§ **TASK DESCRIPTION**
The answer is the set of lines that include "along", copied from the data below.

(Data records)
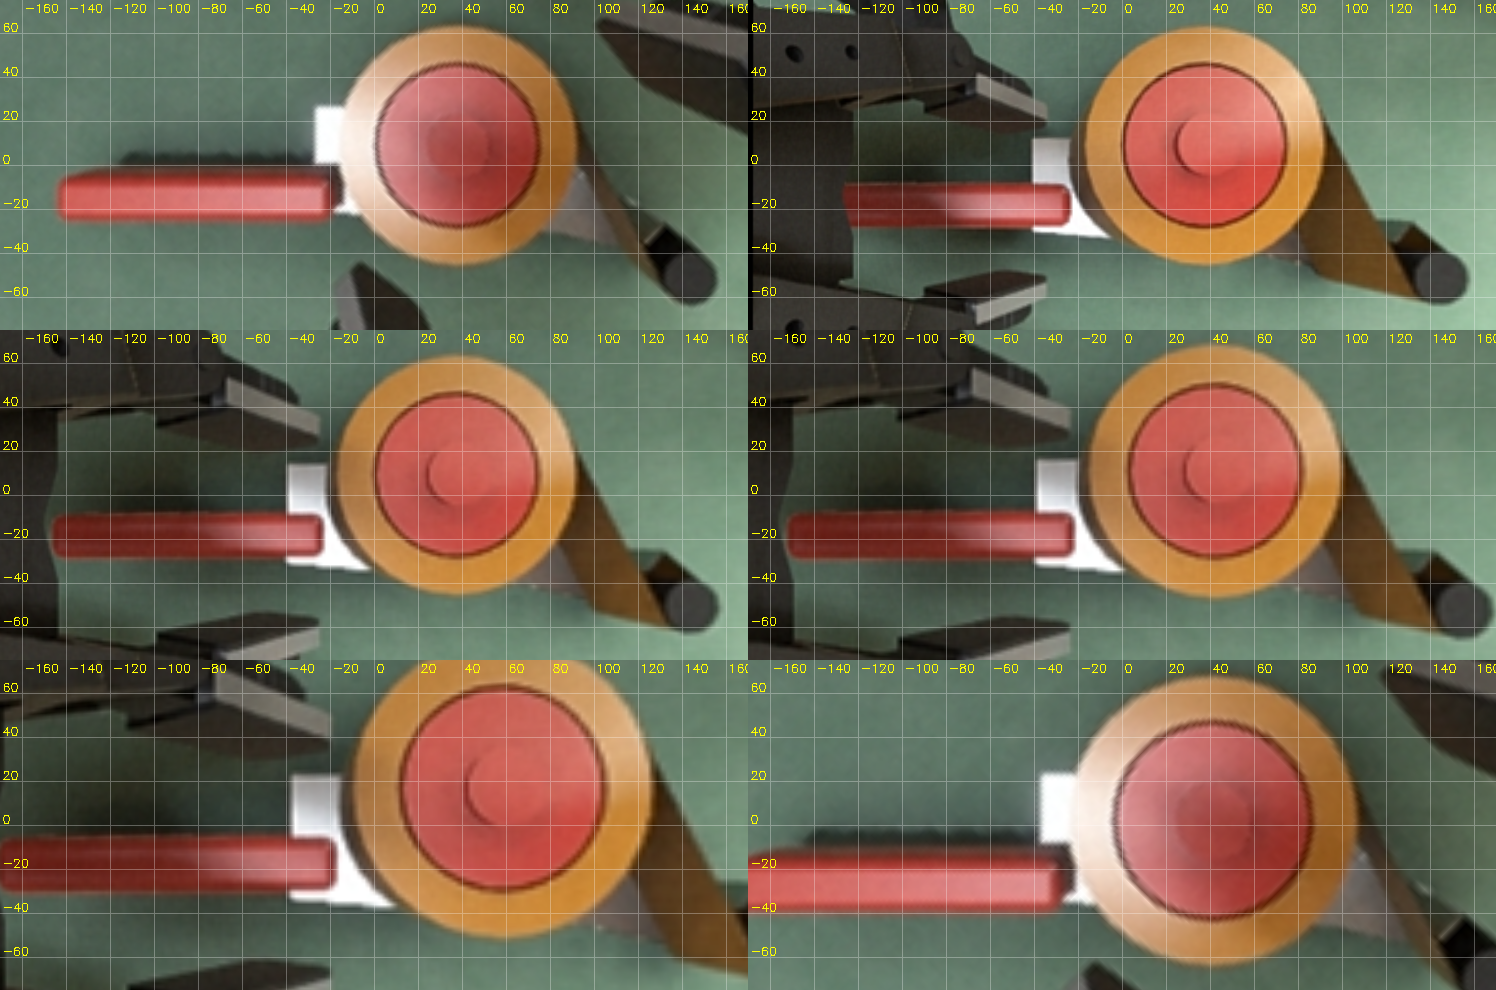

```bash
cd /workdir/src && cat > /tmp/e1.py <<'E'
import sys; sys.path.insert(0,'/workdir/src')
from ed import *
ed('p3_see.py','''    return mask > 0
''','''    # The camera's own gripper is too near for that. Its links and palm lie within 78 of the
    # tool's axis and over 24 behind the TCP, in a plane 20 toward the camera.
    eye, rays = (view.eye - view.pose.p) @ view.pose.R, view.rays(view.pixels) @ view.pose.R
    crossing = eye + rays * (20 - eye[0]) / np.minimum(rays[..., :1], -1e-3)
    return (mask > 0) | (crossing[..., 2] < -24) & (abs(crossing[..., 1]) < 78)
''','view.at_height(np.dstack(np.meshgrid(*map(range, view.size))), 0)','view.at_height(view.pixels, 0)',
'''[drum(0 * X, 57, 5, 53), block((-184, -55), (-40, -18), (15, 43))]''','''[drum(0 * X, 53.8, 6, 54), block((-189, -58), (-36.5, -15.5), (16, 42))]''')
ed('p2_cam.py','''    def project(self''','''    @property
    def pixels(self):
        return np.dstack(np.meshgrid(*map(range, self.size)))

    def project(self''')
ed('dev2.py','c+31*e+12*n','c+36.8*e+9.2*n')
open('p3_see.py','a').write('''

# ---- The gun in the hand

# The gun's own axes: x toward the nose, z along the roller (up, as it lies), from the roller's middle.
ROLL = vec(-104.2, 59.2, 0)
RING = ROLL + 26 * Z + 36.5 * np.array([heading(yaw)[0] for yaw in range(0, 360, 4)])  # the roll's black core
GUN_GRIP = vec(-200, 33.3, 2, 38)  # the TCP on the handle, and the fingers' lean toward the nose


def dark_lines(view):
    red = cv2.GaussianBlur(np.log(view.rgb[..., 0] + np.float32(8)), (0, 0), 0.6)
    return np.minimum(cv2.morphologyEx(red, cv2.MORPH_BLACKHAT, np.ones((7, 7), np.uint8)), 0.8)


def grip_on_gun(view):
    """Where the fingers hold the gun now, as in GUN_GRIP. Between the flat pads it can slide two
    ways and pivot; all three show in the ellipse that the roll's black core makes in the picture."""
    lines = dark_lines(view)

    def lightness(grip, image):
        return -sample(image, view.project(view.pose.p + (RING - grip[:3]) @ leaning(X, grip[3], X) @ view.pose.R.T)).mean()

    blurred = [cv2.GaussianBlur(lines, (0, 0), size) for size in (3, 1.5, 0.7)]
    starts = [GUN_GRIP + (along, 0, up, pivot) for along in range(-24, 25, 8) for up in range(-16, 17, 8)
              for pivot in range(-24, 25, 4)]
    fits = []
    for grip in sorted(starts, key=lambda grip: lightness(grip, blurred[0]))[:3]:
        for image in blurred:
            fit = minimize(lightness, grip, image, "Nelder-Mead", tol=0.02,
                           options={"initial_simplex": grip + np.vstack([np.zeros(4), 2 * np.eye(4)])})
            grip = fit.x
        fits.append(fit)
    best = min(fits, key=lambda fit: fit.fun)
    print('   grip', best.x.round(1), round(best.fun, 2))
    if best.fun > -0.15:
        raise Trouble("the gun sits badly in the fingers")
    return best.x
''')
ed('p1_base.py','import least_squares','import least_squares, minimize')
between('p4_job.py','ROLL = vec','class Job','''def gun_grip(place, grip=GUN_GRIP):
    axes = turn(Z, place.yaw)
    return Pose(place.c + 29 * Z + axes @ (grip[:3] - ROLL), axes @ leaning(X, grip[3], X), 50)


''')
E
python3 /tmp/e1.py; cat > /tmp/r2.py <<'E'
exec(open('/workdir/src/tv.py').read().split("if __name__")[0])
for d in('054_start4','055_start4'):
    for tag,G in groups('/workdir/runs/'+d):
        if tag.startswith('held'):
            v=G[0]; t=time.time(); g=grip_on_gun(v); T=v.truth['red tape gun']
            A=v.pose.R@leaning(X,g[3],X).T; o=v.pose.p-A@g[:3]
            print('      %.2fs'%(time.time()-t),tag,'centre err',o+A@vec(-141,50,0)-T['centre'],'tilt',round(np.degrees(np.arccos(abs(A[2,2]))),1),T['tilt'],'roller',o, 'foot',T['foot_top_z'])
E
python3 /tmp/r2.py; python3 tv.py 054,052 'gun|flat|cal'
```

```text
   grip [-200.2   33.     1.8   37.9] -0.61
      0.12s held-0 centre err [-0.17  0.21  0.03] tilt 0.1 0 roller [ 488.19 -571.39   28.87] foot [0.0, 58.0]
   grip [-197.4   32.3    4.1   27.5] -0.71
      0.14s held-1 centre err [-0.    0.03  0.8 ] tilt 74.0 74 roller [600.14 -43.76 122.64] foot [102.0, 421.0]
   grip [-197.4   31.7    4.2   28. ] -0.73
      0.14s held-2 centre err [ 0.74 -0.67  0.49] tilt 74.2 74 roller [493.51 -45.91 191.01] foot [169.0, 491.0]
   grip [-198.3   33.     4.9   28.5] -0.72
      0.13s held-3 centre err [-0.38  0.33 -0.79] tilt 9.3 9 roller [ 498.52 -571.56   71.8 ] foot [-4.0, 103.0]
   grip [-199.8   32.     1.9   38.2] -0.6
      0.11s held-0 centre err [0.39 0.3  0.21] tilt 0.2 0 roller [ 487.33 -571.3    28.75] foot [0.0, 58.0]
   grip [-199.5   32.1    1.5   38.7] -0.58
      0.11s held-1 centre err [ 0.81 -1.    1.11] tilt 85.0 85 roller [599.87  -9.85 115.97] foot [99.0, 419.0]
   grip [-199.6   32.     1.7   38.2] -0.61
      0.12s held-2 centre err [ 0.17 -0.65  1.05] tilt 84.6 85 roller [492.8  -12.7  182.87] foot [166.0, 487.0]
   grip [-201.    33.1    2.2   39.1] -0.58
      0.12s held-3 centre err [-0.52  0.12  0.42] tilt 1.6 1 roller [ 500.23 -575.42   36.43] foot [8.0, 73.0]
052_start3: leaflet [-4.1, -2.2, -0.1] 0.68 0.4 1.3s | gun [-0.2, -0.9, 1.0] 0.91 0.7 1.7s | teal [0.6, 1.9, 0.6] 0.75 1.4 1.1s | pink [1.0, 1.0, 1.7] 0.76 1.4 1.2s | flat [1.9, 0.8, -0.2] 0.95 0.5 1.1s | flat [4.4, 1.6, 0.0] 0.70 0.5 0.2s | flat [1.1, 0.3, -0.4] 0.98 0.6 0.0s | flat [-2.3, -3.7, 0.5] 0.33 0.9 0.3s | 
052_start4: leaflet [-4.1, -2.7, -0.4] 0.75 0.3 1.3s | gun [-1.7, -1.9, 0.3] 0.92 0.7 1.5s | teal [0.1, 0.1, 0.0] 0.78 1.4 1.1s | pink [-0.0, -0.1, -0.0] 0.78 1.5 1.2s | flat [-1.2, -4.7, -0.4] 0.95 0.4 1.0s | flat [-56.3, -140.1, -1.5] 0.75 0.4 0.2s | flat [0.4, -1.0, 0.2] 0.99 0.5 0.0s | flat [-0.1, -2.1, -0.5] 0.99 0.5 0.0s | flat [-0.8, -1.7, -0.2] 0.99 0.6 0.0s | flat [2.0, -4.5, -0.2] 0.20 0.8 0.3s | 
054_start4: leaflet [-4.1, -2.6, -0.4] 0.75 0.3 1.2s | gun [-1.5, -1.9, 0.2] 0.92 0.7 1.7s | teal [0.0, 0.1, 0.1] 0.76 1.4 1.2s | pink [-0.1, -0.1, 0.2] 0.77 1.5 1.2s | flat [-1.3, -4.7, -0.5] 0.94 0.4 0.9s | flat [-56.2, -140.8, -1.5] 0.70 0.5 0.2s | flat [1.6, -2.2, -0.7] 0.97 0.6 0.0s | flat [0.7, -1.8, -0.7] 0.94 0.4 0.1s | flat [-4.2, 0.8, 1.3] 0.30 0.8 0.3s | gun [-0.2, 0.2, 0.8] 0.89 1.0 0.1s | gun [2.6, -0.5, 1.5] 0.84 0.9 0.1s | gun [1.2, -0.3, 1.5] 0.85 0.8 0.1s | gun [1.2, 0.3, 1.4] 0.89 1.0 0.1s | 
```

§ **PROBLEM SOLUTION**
# The gun's own axes: x toward the nose, z along the roller (up, as it lies), from the roller's middle.
    starts = [GUN_GRIP + (along, 0, up, pivot) for along in range(-24, 25, 8) for up in range(-16, 17, 8)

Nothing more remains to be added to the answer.